Carney’s opinion is, of course, just one district judge’s opinion. It could easily be overturned at the appellate level or even by the Supreme Court, which itself has said that 20 years or more on death row does not constitute cruel and unusual punishment (Knight v. Florida, 1999).
And the get tough types are immediately pushing back against both decisions. Arizona’s response, for example, to the secrecy injunction:
But Arizona officials were not backing down. On Sunday, the state appealed to the Ninth Circuit for reconsideration by a wider panel of judges and it appeared possible that the state would appeal all the way to the United States Supreme Court if necessary.
And over at my favorite pro-death penalty blogger’s site:
The California Legislature has been derelict in its duty to pass the needed reforms, killing them in committee time after time. The Department of Corrections and Rehabilitation, and ultimately the Governor, have been derelict in their duty to carry out their responsibilities to execute judgments and implement a protocol that will allow them to do so.
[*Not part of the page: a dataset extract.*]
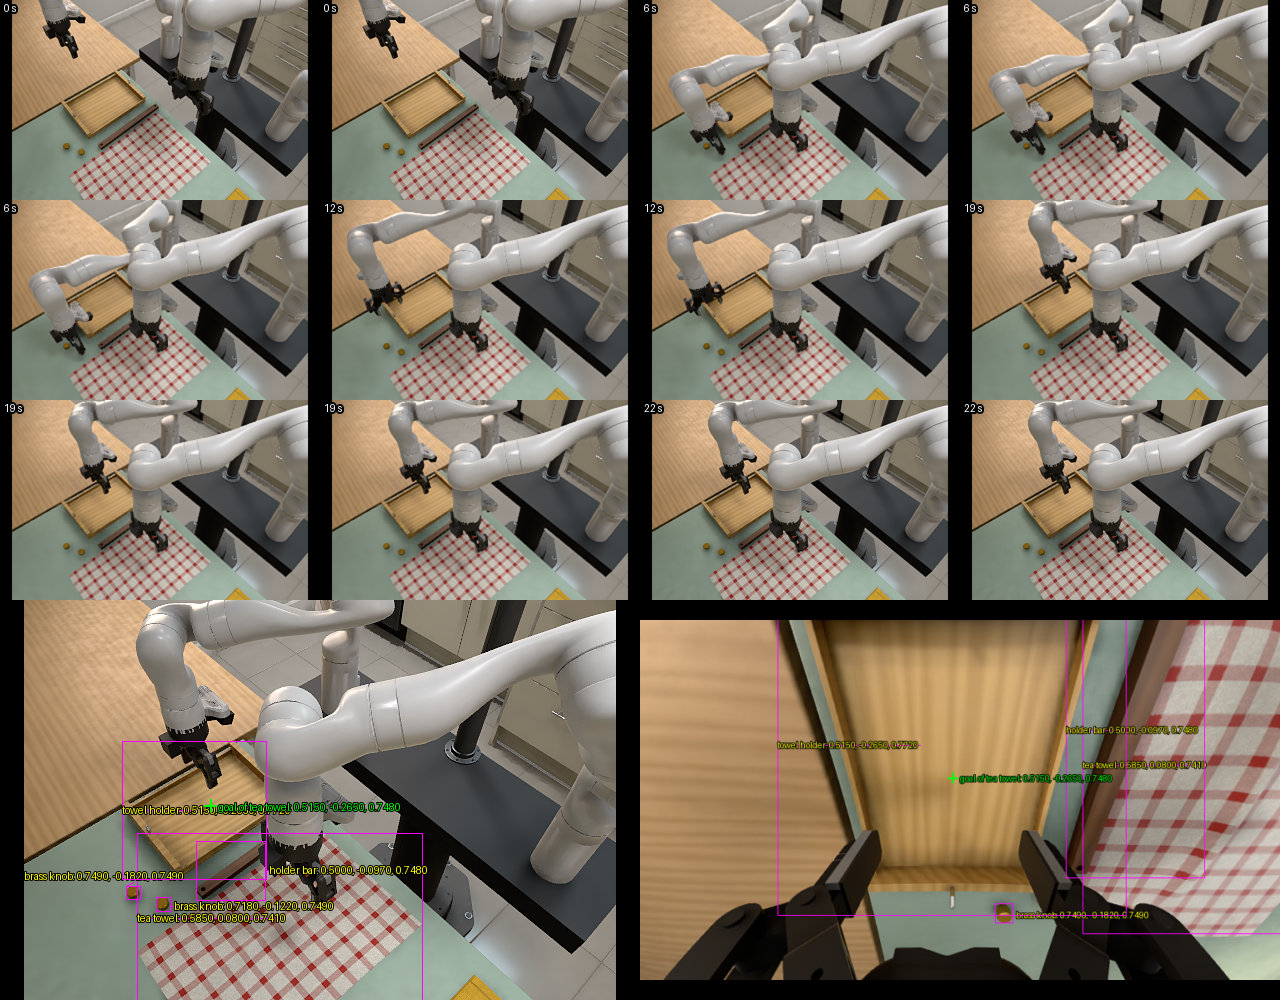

The California Supreme Court has been derelict in its duty to resolve state habeas petitions in a reasonable time by referring them to the superior court where they belong. The federal courts have been derelict in their duty to fully implement the Antiterrorism and Effective Death Penalty Act of 1996, evading it at every turn despite numerous reversals by the Supreme Court.
In other words, blame everyone else for the failings of a system you advocate for but yourself and your ilk. Even funnier is their proposed “Miranda-like” solution to speeding up the appellate process and gettin’ folks dead (all the while, decrying Miranda as “lawless”). The, uh, “logic” of the pro-dp side never fails to amaze.
At the end of the day, neither of these decisions portends the end of the death penalty as we know it in the United States. But if California were to take the extraordinary step of getting rid of its apparatus of death, the trend towards abolition would undoubtedly accelerate. And under Trop, the death penalty may indeed fall at the SCOTUS level, even given the current makeup of the court.